可瞪大眼睛觀看戰斗的王莽卻驚人的發現,張恆似乎和剛才的位置差開了一步。
一步的距離算不得什么,可重點是讓張恆退後了一步的人是一個剛突破不久,只會兩個魔法的上品法徒。
要知道,張恆的獸魂類魔法可是力量型的,更是有猿魂詛咒助力,卻被一個名不見經傳的家伙擊退了一步,這在王莽看來簡直就是天方夜譚。
「走吧,我們回去。」張恆向著身邊的豹紋部落的「幼崽」招呼道。
「那這里的物資?」王莽上前一步,詢問道,他對於張恆現在的態度有些迷茫。
「物資都留下吧。」說著,張恆又從身上掏出一個魔法記錄卷軸,交到梅蘭那里,指著凌寒方向:「等他醒了,讓他把這個學了,還要告訴他,以後別總是近身戰斗,容易傷身。」
梅蘭茫然的接過魔法記錄卷軸,上面的花紋表示著這份魔法記錄卷軸要比低級魔法記錄卷軸更加珍貴。

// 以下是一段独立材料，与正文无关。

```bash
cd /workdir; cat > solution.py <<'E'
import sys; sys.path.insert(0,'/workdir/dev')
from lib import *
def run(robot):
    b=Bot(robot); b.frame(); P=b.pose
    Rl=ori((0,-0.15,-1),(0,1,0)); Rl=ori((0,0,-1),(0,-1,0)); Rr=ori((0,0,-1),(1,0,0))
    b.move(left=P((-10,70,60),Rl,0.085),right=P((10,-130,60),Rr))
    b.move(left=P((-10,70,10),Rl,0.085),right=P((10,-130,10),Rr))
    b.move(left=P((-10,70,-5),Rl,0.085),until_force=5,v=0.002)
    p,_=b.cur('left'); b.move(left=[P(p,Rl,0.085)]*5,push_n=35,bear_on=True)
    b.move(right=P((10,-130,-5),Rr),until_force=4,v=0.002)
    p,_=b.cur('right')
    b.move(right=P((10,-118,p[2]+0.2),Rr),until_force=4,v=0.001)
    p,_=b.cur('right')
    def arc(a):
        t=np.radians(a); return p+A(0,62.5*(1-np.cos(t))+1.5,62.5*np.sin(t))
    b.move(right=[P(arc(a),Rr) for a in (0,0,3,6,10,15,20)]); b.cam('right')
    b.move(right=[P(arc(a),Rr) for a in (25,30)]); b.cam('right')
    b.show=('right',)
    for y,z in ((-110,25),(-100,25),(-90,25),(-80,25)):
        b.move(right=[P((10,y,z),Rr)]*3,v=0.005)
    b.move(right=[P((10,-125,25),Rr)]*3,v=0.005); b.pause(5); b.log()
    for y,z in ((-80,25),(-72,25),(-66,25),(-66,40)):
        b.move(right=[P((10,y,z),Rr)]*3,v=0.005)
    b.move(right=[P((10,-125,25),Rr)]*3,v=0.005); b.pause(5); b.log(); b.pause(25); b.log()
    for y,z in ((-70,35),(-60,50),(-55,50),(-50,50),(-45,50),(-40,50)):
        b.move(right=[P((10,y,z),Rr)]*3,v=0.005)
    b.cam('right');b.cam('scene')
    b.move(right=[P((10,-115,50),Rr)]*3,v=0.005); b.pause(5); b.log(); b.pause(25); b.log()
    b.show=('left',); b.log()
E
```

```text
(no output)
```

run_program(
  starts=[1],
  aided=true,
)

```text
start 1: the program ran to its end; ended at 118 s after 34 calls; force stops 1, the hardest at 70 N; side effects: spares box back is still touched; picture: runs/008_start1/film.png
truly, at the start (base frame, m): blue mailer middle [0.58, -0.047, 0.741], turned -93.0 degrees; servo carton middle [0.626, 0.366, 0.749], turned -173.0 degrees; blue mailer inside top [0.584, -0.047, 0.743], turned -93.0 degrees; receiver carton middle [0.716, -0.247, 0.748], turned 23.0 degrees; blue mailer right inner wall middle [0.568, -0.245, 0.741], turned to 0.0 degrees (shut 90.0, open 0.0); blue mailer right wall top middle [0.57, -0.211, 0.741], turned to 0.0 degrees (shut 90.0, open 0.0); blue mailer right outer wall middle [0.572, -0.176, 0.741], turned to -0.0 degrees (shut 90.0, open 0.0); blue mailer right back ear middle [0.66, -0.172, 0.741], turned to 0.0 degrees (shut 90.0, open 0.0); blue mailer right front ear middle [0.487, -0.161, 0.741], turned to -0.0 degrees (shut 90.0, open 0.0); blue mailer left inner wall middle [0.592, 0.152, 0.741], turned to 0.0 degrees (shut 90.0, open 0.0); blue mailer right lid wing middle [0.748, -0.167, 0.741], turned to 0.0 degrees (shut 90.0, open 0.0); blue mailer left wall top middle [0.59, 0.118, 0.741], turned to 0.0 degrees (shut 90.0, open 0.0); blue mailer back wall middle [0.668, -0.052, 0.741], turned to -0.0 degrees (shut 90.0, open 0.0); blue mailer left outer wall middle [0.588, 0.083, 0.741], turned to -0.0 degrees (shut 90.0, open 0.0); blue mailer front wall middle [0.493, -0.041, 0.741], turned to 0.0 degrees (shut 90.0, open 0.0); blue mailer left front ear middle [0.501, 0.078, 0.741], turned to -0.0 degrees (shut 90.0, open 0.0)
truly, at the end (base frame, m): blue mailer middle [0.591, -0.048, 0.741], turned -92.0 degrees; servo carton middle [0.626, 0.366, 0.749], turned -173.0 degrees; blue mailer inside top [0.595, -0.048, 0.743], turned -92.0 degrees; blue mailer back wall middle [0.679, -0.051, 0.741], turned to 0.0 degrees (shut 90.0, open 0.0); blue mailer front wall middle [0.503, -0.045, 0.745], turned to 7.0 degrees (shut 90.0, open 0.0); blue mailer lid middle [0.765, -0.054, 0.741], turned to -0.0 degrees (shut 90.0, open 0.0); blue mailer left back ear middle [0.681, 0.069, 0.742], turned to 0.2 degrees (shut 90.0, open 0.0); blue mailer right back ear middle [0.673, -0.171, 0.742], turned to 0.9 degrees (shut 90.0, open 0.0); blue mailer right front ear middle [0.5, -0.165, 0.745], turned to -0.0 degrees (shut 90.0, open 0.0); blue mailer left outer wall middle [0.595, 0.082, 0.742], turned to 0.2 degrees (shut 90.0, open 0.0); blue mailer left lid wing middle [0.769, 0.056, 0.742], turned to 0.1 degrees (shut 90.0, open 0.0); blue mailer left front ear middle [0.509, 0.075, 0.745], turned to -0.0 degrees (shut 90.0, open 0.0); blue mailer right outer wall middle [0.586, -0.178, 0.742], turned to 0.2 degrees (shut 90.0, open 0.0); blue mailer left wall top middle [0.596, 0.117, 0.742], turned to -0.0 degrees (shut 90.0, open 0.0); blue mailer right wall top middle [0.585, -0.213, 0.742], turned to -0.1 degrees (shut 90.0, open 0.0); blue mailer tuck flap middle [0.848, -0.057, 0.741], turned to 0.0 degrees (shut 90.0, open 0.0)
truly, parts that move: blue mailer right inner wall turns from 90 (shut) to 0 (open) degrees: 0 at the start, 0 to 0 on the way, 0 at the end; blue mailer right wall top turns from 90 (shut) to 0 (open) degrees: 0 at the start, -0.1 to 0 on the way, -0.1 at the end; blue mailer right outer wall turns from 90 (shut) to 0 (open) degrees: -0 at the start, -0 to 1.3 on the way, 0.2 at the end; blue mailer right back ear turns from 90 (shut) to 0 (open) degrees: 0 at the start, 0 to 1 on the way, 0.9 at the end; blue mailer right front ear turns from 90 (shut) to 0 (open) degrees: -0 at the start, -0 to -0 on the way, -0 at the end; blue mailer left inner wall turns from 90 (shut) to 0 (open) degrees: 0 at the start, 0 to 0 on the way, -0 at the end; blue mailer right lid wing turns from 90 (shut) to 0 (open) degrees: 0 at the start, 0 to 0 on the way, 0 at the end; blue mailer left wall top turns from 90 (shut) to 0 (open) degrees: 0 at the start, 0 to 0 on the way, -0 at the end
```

別說在場人蒙了,就連張曼珠這個和張恆一起長大的妹妹都不理解的問道:「哥,你怎么還給他東西,這不是你准備學習的第五個魔法嗎?」
張恆抬頭,45度仰望天空,嘆了口氣才說道:「算是對未來妹夫的見面禮吧。」
「未來妹夫?」張曼珠先是一愣,隨後滿臉羞紅:「誰要嫁給他,哥,你討厭!」
說完,張曼珠就跑開了,似乎跑的時候還用了奔襲魔法來加快速度。(未完待續)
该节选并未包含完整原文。